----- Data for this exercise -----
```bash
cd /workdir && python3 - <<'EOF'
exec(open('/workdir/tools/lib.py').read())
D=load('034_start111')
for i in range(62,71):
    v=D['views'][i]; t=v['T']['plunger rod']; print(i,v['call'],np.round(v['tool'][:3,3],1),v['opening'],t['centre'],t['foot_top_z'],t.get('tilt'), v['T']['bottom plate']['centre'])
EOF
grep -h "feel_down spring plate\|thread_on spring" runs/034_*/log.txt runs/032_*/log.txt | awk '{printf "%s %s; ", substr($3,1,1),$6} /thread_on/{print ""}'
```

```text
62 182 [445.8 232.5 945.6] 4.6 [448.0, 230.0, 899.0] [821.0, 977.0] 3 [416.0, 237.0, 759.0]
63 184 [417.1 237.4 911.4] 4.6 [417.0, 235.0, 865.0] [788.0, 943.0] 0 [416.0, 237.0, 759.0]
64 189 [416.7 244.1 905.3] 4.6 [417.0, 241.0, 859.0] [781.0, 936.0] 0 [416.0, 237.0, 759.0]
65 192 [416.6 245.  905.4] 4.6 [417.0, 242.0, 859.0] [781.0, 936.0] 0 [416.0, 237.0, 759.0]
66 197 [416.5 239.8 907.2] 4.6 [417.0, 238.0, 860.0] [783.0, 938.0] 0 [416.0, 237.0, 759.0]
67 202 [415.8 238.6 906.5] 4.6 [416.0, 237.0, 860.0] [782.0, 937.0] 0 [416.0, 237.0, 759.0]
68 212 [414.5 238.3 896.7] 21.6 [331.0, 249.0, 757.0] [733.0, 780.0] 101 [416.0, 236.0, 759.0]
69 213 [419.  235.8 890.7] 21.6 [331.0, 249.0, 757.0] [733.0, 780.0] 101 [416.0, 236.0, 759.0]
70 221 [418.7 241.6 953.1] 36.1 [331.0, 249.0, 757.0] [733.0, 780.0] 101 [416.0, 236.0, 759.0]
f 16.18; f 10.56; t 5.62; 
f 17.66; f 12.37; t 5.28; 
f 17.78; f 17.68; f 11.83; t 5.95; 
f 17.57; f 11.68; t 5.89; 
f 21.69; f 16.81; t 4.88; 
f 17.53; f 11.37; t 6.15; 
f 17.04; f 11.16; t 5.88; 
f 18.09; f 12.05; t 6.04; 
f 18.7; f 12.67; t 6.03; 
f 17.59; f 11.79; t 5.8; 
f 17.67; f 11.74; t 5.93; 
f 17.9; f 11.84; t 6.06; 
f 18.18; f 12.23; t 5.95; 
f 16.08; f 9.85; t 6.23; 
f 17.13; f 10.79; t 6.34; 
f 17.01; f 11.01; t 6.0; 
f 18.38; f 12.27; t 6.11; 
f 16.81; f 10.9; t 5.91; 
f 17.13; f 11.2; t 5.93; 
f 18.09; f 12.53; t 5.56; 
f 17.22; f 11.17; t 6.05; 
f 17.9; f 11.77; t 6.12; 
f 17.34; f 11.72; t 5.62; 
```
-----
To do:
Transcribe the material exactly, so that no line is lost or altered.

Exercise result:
```bash
cd /workdir && python3 - <<'EOF'
exec(open('/workdir/tools/lib.py').read())
D=load('034_start111')
for i in range(62,71):
    v=D['views'][i]; t=v['T']['plunger rod']; print(i,v['call'],np.round(v['tool'][:3,3],1),v['opening'],t['centre'],t['foot_top_z'],t.get('tilt'), v['T']['bottom plate']['centre'])
EOF
grep -h "feel_down spring plate\|thread_on spring" runs/034_*/log.txt runs/032_*/log.txt | awk '{printf "%s %s; ", substr($3,1,1),$6} /thread_on/{print ""}'
```

```text
62 182 [445.8 232.5 945.6] 4.6 [448.0, 230.0, 899.0] [821.0, 977.0] 3 [416.0, 237.0, 759.0]
63 184 [417.1 237.4 911.4] 4.6 [417.0, 235.0, 865.0] [788.0, 943.0] 0 [416.0, 237.0, 759.0]
64 189 [416.7 244.1 905.3] 4.6 [417.0, 241.0, 859.0] [781.0, 936.0] 0 [416.0, 237.0, 759.0]
65 192 [416.6 245.  905.4] 4.6 [417.0, 242.0, 859.0] [781.0, 936.0] 0 [416.0, 237.0, 759.0]
66 197 [416.5 239.8 907.2] 4.6 [417.0, 238.0, 860.0] [783.0, 938.0] 0 [416.0, 237.0, 759.0]
67 202 [415.8 238.6 906.5] 4.6 [416.0, 237.0, 860.0] [782.0, 937.0] 0 [416.0, 237.0, 759.0]
68 212 [414.5 238.3 896.7] 21.6 [331.0, 249.0, 757.0] [733.0, 780.0] 101 [416.0, 236.0, 759.0]
69 213 [419.  235.8 890.7] 21.6 [331.0, 249.0, 757.0] [733.0, 780.0] 101 [416.0, 236.0, 759.0]
70 221 [418.7 241.6 953.1] 36.1 [331.0, 249.0, 757.0] [733.0, 780.0] 101 [416.0, 236.0, 759.0]
f 16.18; f 10.56; t 5.62; 
f 17.66; f 12.37; t 5.28; 
f 17.78; f 17.68; f 11.83; t 5.95; 
f 17.57; f 11.68; t 5.89; 
f 21.69; f 16.81; t 4.88; 
f 17.53; f 11.37; t 6.15; 
f 17.04; f 11.16; t 5.88; 
f 18.09; f 12.05; t 6.04; 
f 18.7; f 12.67; t 6.03; 
f 17.59; f 11.79; t 5.8; 
f 17.67; f 11.74; t 5.93; 
f 17.9; f 11.84; t 6.06; 
f 18.18; f 12.23; t 5.95; 
f 16.08; f 9.85; t 6.23; 
f 17.13; f 10.79; t 6.34; 
f 17.01; f 11.01; t 6.0; 
f 18.38; f 12.27; t 6.11; 
f 16.81; f 10.9; t 5.91; 
f 17.13; f 11.2; t 5.93; 
f 18.09; f 12.53; t 5.56; 
f 17.22; f 11.17; t 6.05; 
f 17.9; f 11.77; t 6.12; 
f 17.34; f 11.72; t 5.62; 
```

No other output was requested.